Jonathan sucked in air so that he could whisper “You were just proud of it, weren’t you, grandma? I expect you still are. You should be, because it’s so nice.”
He was frightened to raise his voice, but equally frightened by the possibility that she was close enough to hear his whisper. He didn’t realise he’d flinched from the prospect that her door might jerk open until the floor creaked beneath him. “Is that you, Jonathan?” his mother called.
He hung onto the door while he closed it as swiftly as he could without making a sound, then had to let go and turn to the glimmering slab of his bed. “I didn’t hear anything. Have a top up so you sleep as well,” he heard Trudy say, and a clink of glass. The creaks of his retreat obscured what the women said next, and once he was huddled in bed he couldn’t understand them. “Please God don’t let my grandma hear anything bad about her,” he began to whisper, interspersed with words to her. “Mum thinks you were the best mum. She’s just talking because she’s upset like her friend said.”

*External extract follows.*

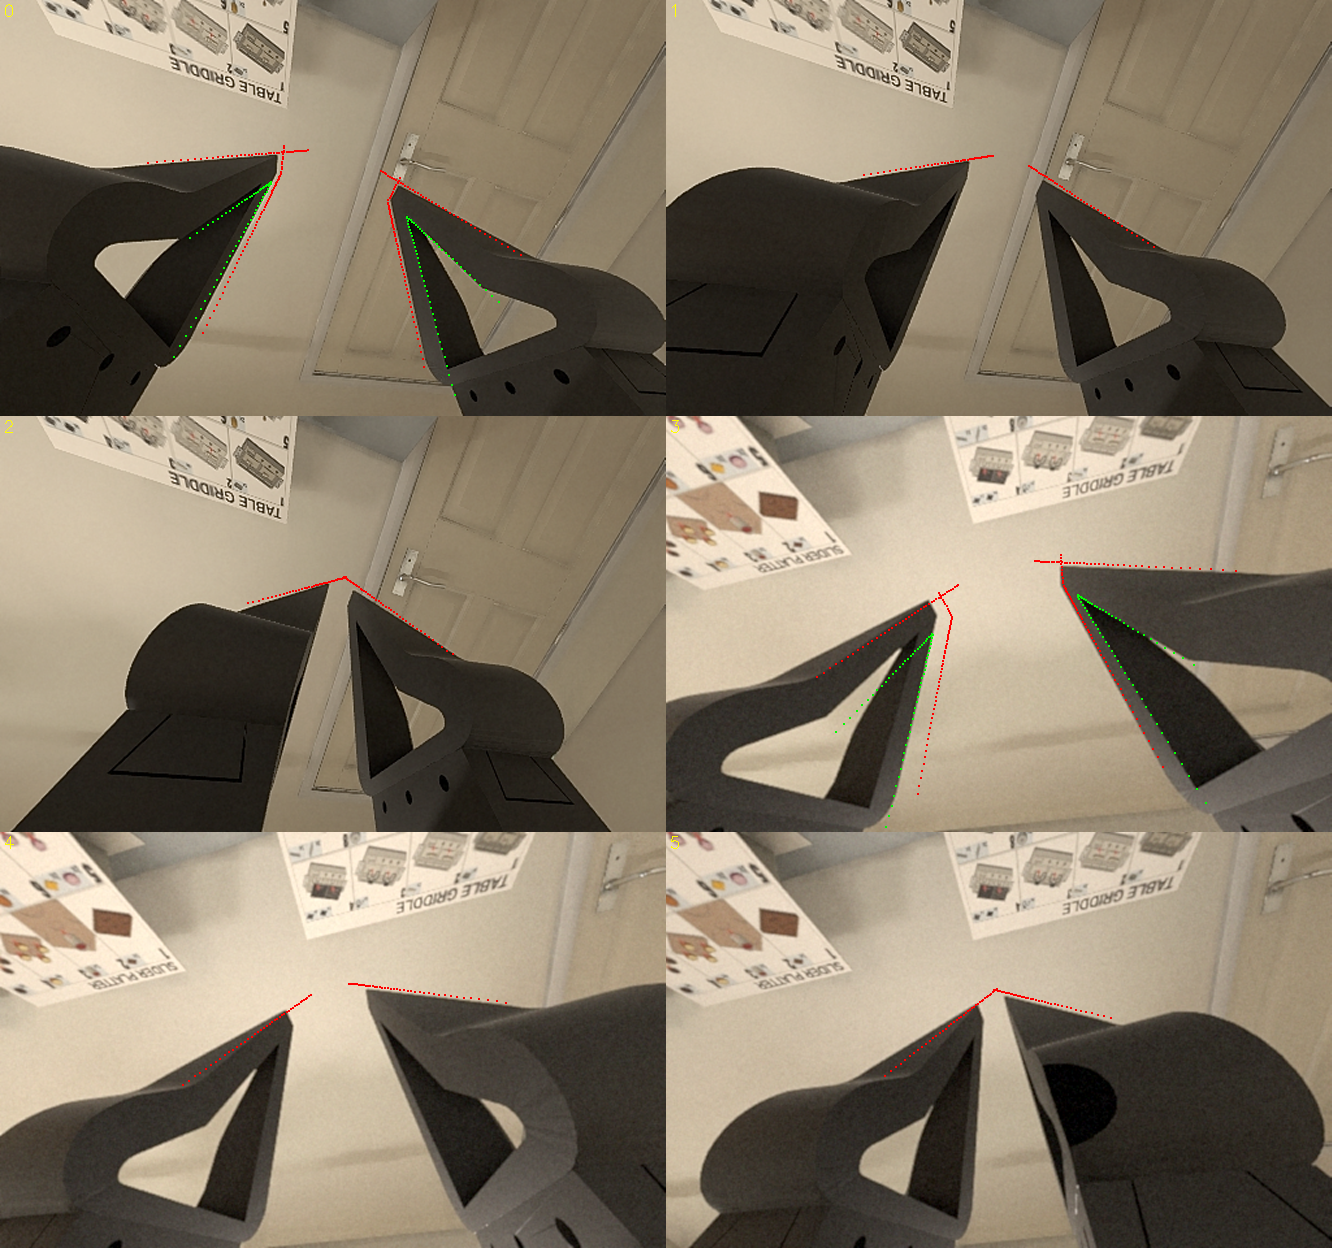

Soon the only word he was aware of uttering was mum. It must have lulled him to sleep, because he was awakened by his name creeping like a draught into his ear. A face was looming almost into his. He shrank across the mattress, dragging the bedclothes free, before he realised that daylight was showing him Trudy. “Shush now,” she murmured. “We’ll have to do something about those nerves of yours. Get up quietly and get ready and I’ll run you to school. Esther’s catching up on her sleep.”
Once dressed, he found that Trudy had readied a bowl of cereal and some bread and jam, presumably because cookery might rouse his mother. Trudy watched with tentative fondness as he did his duty by the breakfast, then stopped just short of touching him while ushering him out to her car, which had front seats but no rear. Its smallness was a relief from the house, but drew the amusement of dozens of boys on the way to his school. The massive houses split amoeba-like along the route, and the school had undergone even more fission, separating into six unequal buildings that felt like a test the place was setting him. He was halfway through his first term, but the school still overwhelmed him. When Trudy left him at the gates with a wave of her fingertips that bore a kiss, he would have lost himself in the enormous crowded schoolyard if two boys a head taller than himself hadn’t stopped him. “She your girlfriend?” said the one with a moustache or grime occupying sections of his upper lip.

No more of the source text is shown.